Site Evaluation Summary

For my mid-site evaluation, I presented a case of schizoaffective disorder, bipolar type, along with a detailed discussion of five pharmacologic agents commonly used in psychiatric practice. The case involved a female patient who was initially brought in by EMS for erratic behavior. She presented with grandiosity, paranoia, flight of ideas, and auditory hallucinations. Prior to admission, the patient sustained a subarachnoid hemorrhage at Metropolitan Hospital and was subsequently transferred to Bellevue Hospital for further evaluation. She was later admitted to the inpatient psychiatric unit at Metropolitan Hospital for monitoring and treatment due to concerns for her safety and the safety of others.

During the evaluation, my preceptor emphasized the importance of further investigating the patient’s head injury, as traumatic brain injuries can produce psychiatric symptoms such as hallucinations, delusions, and disorganized behavior – features that were present in this patient. Additionally, my evaluator noted that I should have more thoroughly reviewed laboratory monitoring for lithium therapy, particularly serum levels, to determine whether the medication was within the therapeutic range given the patient’s persistent symptoms of grandiosity and paranoia at the time of my last interview.

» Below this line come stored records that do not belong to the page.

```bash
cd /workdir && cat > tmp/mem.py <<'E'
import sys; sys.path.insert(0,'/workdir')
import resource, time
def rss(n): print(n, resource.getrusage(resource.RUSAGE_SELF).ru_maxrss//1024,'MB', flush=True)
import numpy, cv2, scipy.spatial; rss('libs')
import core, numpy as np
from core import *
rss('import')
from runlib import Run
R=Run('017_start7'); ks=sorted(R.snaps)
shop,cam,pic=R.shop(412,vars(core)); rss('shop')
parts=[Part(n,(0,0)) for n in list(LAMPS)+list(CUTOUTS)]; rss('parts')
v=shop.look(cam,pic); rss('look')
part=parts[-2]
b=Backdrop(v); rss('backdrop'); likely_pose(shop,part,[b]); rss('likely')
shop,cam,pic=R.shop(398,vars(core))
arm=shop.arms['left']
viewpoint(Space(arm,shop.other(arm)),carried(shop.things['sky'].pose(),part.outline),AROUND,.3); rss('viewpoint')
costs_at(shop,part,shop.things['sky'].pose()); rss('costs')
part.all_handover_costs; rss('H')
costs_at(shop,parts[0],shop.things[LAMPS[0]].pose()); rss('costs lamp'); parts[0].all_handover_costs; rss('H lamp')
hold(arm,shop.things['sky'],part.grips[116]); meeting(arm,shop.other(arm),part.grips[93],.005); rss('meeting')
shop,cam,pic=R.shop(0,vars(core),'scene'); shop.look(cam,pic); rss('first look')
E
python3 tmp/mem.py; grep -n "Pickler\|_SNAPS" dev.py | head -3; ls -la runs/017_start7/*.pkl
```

For my final site evaluation, I presented a case of borderline personality disorder involving a transgender male patient with a history of multiple suicide attempts, impulsivity, major depressive episodes, and self-harming behaviors. The patient self-presented to the psychiatric emergency department with suicidal ideation and a plan to either jump off a roof or overdose on his prescribed Depakote. He endorsed worsening depressive and anxiety symptoms and reported a history of an unstable and abusive domestic environment. Given the severity of his suicidal ideation, prior attempts, and ongoing psychosocial stressors, he was admitted to the inpatient psychiatric unit for further evaluation and management.

During this evaluation, my preceptor highlighted the importance of thoroughly exploring the patient’s gender identity and social history when diagnosing borderline personality disorder. Patients with this condition often experience instability not only in their relationships with others but also in their sense of self, which can contribute to impulsive and self-injurious behaviors, as seen in this patient.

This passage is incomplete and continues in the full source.